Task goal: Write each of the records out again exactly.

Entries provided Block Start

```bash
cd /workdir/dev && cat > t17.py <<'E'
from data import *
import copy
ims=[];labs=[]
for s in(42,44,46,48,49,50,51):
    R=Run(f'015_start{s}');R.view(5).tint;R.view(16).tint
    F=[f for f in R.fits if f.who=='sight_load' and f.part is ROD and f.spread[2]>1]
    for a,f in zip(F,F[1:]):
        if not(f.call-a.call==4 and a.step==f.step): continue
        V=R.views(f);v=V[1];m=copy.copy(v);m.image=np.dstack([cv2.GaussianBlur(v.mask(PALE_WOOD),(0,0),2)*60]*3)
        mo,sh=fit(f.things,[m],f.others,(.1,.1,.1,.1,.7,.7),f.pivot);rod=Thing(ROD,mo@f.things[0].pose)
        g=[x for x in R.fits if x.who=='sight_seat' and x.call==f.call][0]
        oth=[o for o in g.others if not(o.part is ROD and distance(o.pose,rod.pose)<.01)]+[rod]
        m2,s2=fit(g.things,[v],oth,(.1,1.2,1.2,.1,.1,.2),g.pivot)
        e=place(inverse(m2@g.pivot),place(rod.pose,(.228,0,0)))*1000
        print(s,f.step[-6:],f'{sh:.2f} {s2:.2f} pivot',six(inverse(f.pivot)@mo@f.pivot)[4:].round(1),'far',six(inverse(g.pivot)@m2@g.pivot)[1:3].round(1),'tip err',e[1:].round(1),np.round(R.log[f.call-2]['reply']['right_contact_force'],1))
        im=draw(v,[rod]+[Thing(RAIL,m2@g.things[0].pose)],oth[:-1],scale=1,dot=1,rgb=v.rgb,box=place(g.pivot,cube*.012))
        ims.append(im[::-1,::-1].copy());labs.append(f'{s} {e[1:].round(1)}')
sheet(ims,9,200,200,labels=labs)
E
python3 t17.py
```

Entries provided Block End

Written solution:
```bash
cd /workdir/dev && cat > t17.py <<'E'
from data import *
import copy
ims=[];labs=[]
for s in(42,44,46,48,49,50,51):
    R=Run(f'015_start{s}');R.view(5).tint;R.view(16).tint
    F=[f for f in R.fits if f.who=='sight_load' and f.part is ROD and f.spread[2]>1]
    for a,f in zip(F,F[1:]):
        if not(f.call-a.call==4 and a.step==f.step): continue
        V=R.views(f);v=V[1];m=copy.copy(v);m.image=np.dstack([cv2.GaussianBlur(v.mask(PALE_WOOD),(0,0),2)*60]*3)
        mo,sh=fit(f.things,[m],f.others,(.1,.1,.1,.1,.7,.7),f.pivot);rod=Thing(ROD,mo@f.things[0].pose)
        g=[x for x in R.fits if x.who=='sight_seat' and x.call==f.call][0]
        oth=[o for o in g.others if not(o.part is ROD and distance(o.pose,rod.pose)<.01)]+[rod]
        m2,s2=fit(g.things,[v],oth,(.1,1.2,1.2,.1,.1,.2),g.pivot)
        e=place(inverse(m2@g.pivot),place(rod.pose,(.228,0,0)))*1000
        print(s,f.step[-6:],f'{sh:.2f} {s2:.2f} pivot',six(inverse(f.pivot)@mo@f.pivot)[4:].round(1),'far',six(inverse(g.pivot)@m2@g.pivot)[1:3].round(1),'tip err',e[1:].round(1),np.round(R.log[f.call-2]['reply']['right_contact_force'],1))
        im=draw(v,[rod]+[Thing(RAIL,m2@g.things[0].pose)],oth[:-1],scale=1,dot=1,rgb=v.rgb,box=place(g.pivot,cube*.012))
        ims.append(im[::-1,::-1].copy());labs.append(f'{s} {e[1:].round(1)}')
sheet(ims,9,200,200,labels=labs)
E
python3 t17.py
```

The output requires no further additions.